Giustizia svenduta, il re del grano: «mi chiesero un milione per uscire dal carcere». Poi fu assolto

Nel 2006 l'allora pm Savasta ottenere dal gip Nardi l'arresto dell'imprenditore e dei suoi fratelli: furono tutti assolti

Giustizia svenduta, il re del grano: «mi chiesero un milione per uscire dal carcere»
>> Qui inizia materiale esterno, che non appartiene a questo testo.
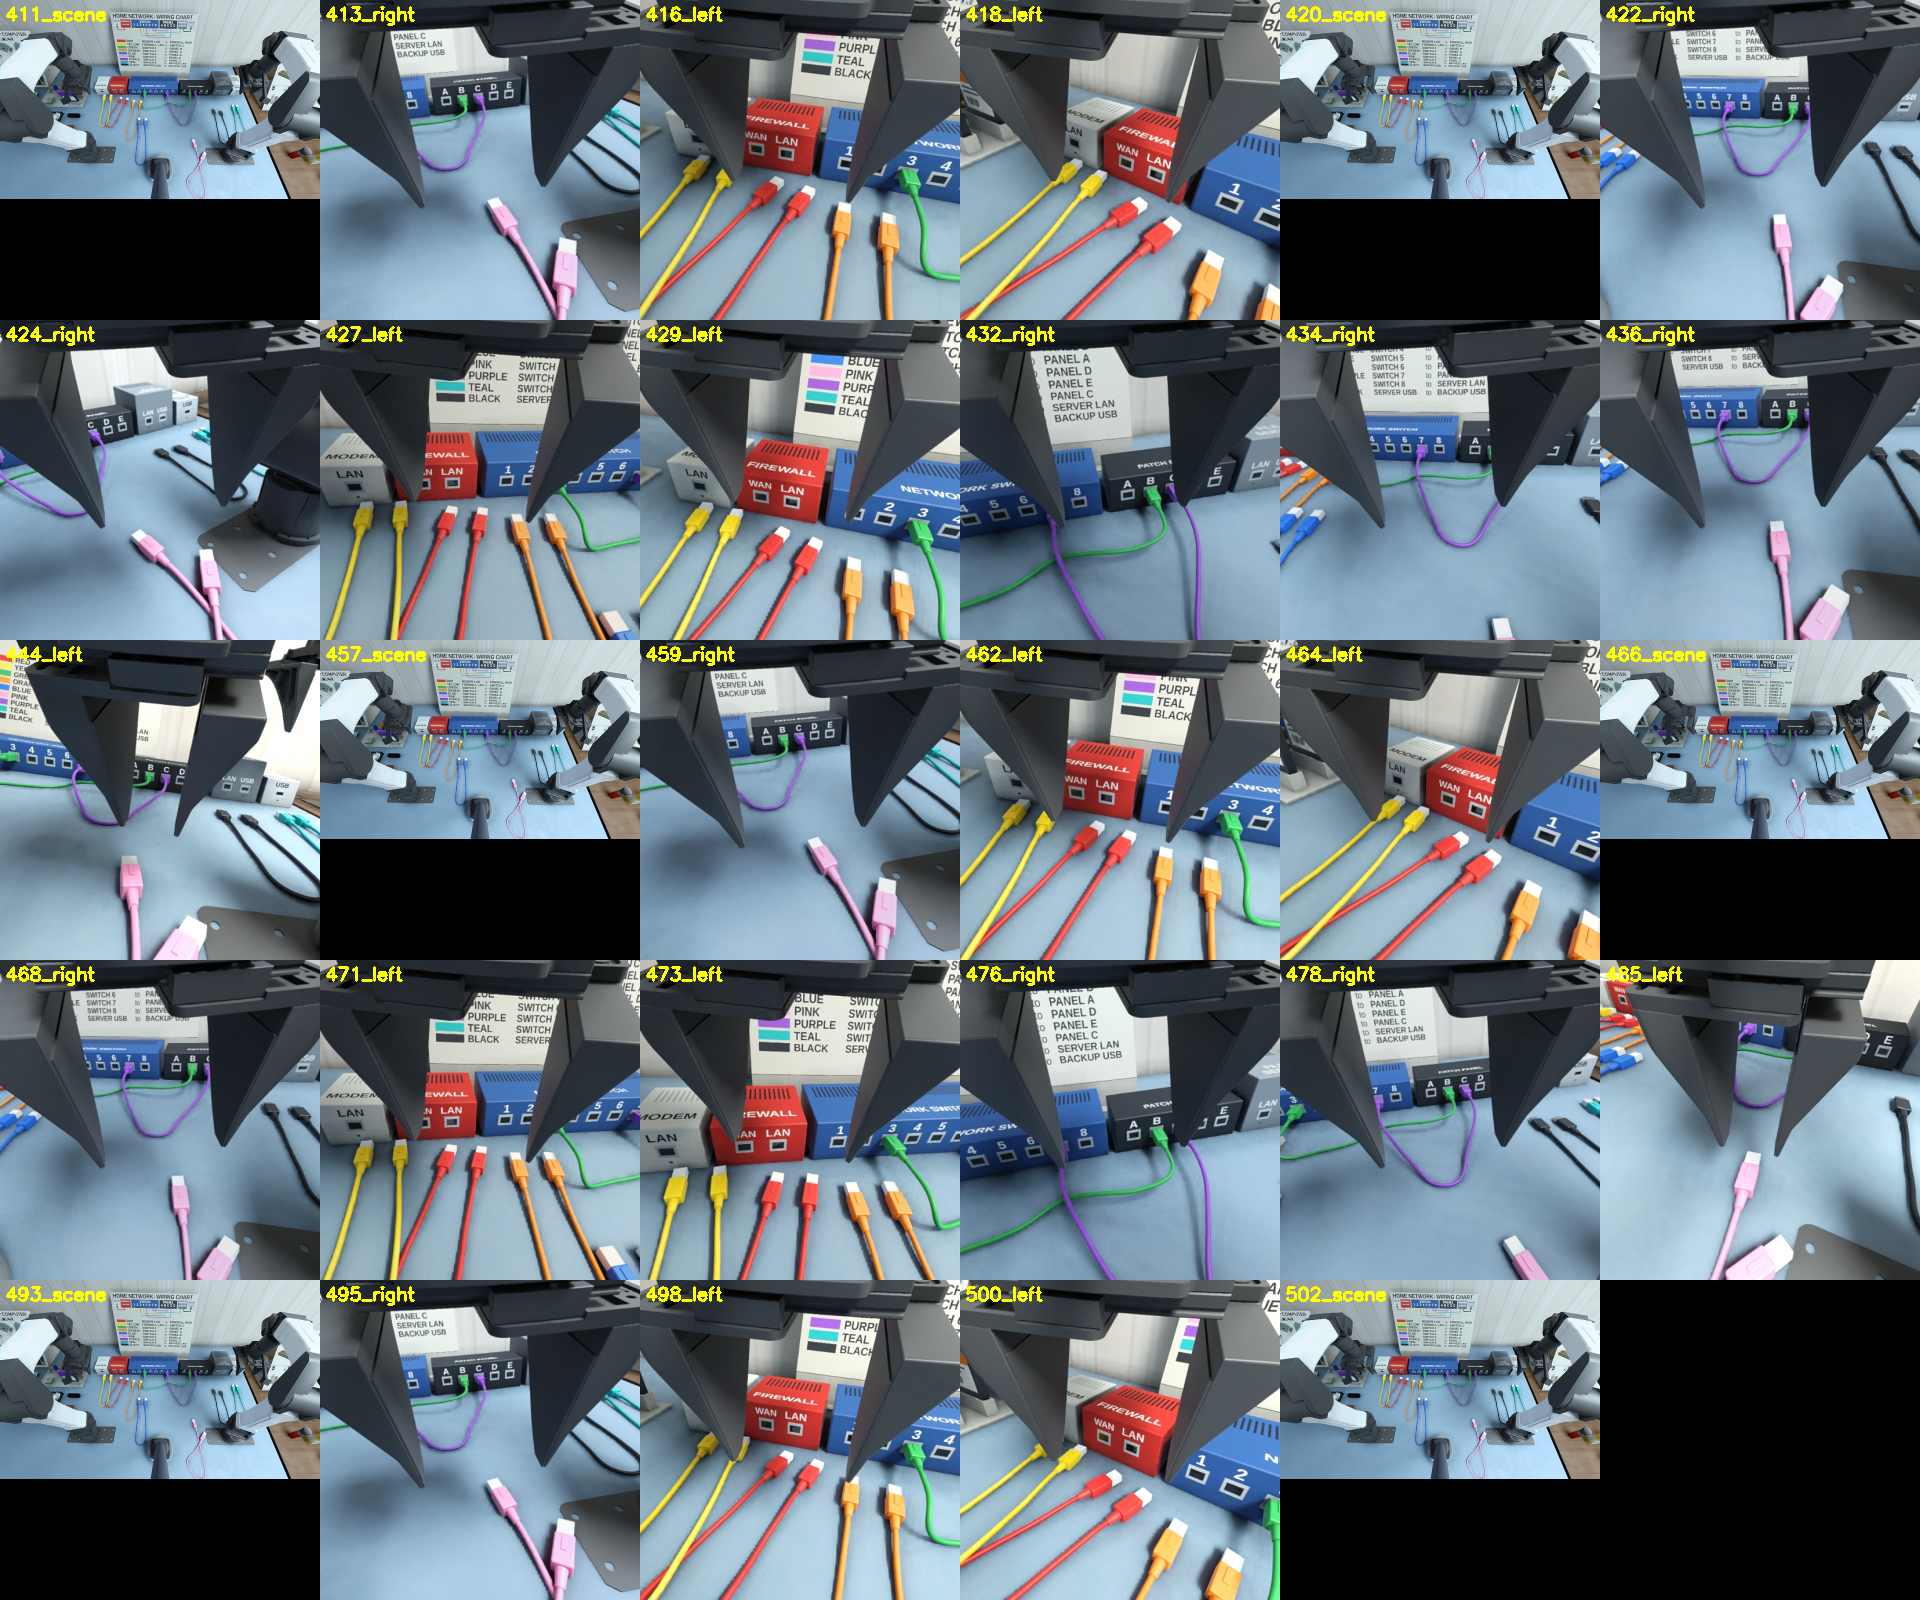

BARI - Un avvocato che «costava un milione di euro». Cioè 250mila euro per ciascuno dei quattro fratelli Casillo, finiti in carcere nel 2006 per la vicenda del grano contaminato dall’ocratossina. Una indagine enorme, condotta dall’ex pm di Trani Antonio Savasta e in cui gli arresti erano stati disposti dall’ex gip Michele Nardi, e conclusa sei anni dopo con l’assoluzione piena. Anche questa storia è finita tra le carte dell’inchiesta di Lecce su Nardi e Savasta. A raccontarla, in un verbale di febbraio, è Francesco Casillo, il re del grano, che ha ammesso di aver pagato non meno di 400mila euro per uscire dal carcere insieme ai suoi fratelli. E ha giurato di averlo saputo solo a cose fatte.

«ABBIAMO PAGATO»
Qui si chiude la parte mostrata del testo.